Members of the European Parliament are about to miss a big opportunity to deliver on lobby transparency in Europe. This is because Members from the EPP, S&D and ALDE groups are - rather ironically - arguing that their “freedom of the mandate” would make it legally impossible for them to enact policies that could finally transform the EU lobby register into an effective transparency system.
Since legalistic arguments are often used to kill political debate, we decided to work with Professor Alberto Alemanno, Jean Monnet Chair of EU Law, to verify their plausibility. His legal opinion, which can be downloaded here, concludes that the “freedom of the mandate” is not an absolute freedom, and is actually reinforced, rather than impaired, by lobby transparency obligations. It also highlights that the proposed lobby register is needed in order to implement the existing transparency obligations found in the EU Treaties. A summary of the legal opinion can also be downloaded here.
This article takes as a basis the findings of Alemanno’s legal opinion and argues that the “freedom of the mandate” debate is nothing but an excuse to avoid more lobby transparency.
1. What is the “free mandate” and how does that relate to the lobby register, legally speaking?
The free and independent mandate of MEPs is regulated in both primary and secondary law. Since the proposed Inter-institutional agreement on the Transparency Register complements and implements various Treaty provisions by giving full meaning to them, it primes – as a matter of principle – secondary law, including the Members' Statute and the Staff Regulations, as well as the Rules of Procedure. The IIA is needed to put into practice the existing transparency obligations stemming from the Treaty.
A “free mandate” is not an absolute freedom, nor should it mean freedom from accountability
However, the Transparency Register IIA must also comply with the provisions of primary law on the free mandate. The specific provisions are worth quoting directly, for the sake of clarity:
- Article 6(1) of the 1976 Act concerning the election of Members by universal suffrage stipulates that “Members of the European Parliament shall vote on an individual and personal basis. They shall not be bound by any instructions and shall not receive a binding mandate.”
- Article 8 of the Protocol on Privileges and Immunities states that “Members of the European Parliament shall not be subject to any form of inquiry, detention or legal proceedings in respect of opinions expressed or votes cast by them in the performance of their duties.”
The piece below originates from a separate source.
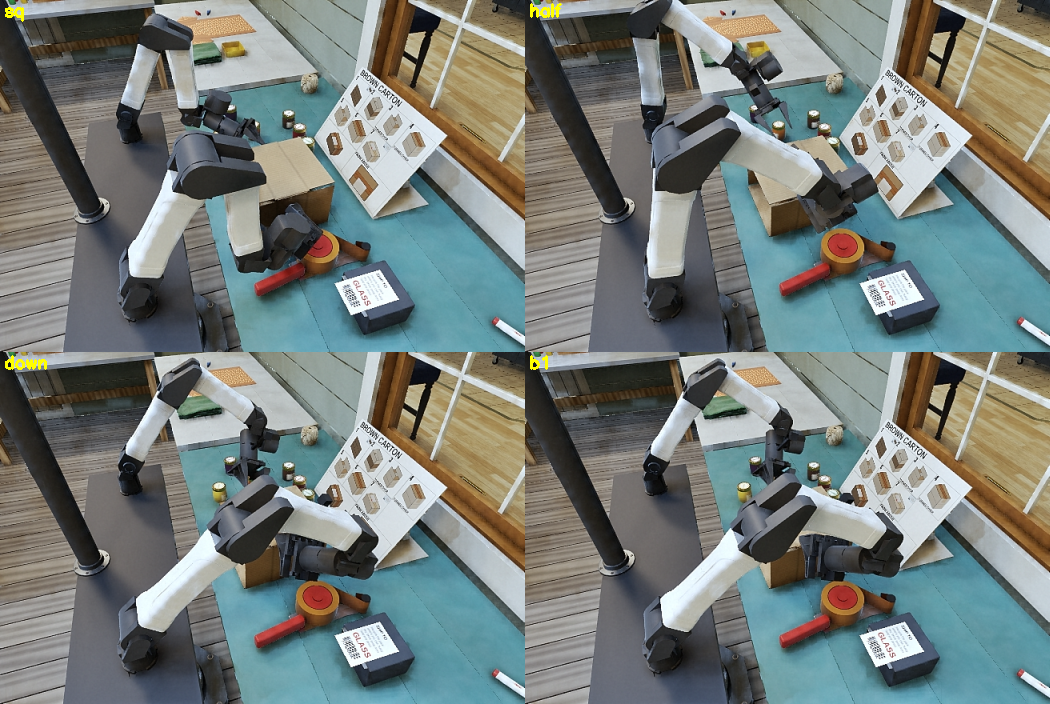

As can be read above, the free mandate is designed to allow for Members to freely express their opinions and to vote and exercise their mandates without external interference. But this does not exempt them from any obligations. For instance, they still have to fill in an assets declaration and they still have to abide by certain standards of behaviour.
Clearly nothing in those provisions prevents the institutions from regulating to introduce better transparency obligations. On the contrary, the Treaty obliges the institutions to aim at high standards of transparency (articles 1, 10 (3), 11 (1-2) TEU and 15 (1 and 3) TFEU). A “free mandate” is therefore not an absolute freedom, nor should it mean freedom from accountability.
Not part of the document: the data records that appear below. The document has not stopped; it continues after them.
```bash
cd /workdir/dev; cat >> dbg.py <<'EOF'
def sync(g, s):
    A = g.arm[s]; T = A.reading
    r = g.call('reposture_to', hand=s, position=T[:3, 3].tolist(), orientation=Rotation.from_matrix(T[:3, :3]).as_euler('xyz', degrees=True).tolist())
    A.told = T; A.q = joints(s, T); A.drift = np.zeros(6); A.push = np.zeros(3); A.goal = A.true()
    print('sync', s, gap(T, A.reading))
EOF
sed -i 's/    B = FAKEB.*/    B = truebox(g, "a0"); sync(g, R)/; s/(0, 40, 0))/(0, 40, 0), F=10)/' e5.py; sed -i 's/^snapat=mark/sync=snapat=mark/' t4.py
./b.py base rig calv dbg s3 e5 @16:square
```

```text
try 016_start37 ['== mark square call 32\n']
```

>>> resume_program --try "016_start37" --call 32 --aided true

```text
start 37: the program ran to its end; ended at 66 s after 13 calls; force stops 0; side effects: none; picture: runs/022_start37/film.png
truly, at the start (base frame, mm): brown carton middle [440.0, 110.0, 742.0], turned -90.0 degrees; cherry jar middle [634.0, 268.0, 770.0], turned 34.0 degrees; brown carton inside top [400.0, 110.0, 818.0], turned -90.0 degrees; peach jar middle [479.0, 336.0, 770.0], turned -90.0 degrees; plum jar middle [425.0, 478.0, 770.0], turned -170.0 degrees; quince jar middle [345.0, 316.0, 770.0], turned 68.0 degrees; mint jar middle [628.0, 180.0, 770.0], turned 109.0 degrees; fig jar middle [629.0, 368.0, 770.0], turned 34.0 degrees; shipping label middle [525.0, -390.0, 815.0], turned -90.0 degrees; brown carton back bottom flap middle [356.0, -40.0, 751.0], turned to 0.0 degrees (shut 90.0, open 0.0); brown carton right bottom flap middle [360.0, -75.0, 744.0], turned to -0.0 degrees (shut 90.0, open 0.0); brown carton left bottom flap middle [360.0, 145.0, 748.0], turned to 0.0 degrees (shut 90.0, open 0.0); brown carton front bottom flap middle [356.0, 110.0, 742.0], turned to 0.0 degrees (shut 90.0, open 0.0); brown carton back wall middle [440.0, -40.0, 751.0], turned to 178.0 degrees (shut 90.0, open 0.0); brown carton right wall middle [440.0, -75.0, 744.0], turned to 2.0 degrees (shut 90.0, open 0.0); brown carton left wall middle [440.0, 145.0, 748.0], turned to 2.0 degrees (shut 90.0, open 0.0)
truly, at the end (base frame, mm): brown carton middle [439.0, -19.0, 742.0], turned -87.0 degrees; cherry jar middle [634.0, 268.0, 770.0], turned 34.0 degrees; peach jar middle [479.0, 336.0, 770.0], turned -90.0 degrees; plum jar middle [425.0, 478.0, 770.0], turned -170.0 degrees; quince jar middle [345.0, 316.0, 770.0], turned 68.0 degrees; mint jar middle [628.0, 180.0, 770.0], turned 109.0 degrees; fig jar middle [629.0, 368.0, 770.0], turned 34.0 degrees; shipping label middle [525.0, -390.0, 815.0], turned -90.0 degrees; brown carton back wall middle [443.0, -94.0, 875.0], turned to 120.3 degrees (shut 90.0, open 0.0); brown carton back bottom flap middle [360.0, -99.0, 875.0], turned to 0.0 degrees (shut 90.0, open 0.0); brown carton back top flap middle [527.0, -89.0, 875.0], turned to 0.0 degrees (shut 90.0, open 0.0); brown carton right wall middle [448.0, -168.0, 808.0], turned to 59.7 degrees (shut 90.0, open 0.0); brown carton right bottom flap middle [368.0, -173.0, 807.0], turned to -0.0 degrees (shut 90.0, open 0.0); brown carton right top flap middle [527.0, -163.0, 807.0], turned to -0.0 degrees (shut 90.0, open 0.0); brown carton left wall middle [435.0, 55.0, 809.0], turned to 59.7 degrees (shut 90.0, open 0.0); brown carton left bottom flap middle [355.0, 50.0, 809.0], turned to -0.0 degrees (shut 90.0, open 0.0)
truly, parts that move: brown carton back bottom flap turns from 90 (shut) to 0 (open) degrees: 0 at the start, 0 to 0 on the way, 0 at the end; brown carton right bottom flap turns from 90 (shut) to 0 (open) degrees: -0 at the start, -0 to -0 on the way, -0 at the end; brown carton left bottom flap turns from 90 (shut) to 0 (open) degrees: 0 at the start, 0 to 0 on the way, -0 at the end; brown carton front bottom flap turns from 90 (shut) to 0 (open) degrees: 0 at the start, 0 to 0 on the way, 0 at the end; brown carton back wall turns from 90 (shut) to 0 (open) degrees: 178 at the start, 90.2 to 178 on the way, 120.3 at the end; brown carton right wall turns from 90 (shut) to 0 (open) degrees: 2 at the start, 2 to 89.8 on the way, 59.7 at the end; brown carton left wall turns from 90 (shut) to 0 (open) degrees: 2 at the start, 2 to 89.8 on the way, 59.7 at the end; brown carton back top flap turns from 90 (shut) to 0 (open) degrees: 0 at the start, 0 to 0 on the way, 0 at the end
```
2. Transparency is a proportional and necessary part of the free mandate of MEPs
As argued above and in the legal briefing, legally speaking, greater transparency measures cannot be considered a violation of the laws on the freedom of the mandate of MEPs. This said, if we consider that lobbying transparency could be a limit or “instruction” on the freedom of the mandate, this would not mean that it cannot be applied at all: limits can always be applied, as long as they are proportional.
The following criteria therefore have to be fulfilled:
- Suitability: is the measure appropriate for attaining the legitimate objective of lobbying transparency?
- Necessity: if there is a choice between several appropriate measures, the least onerous one should win.
- Advantages v disadvantages: There must not be disproportionate disadvantages caused by the measure that would run counter to the aims pursued.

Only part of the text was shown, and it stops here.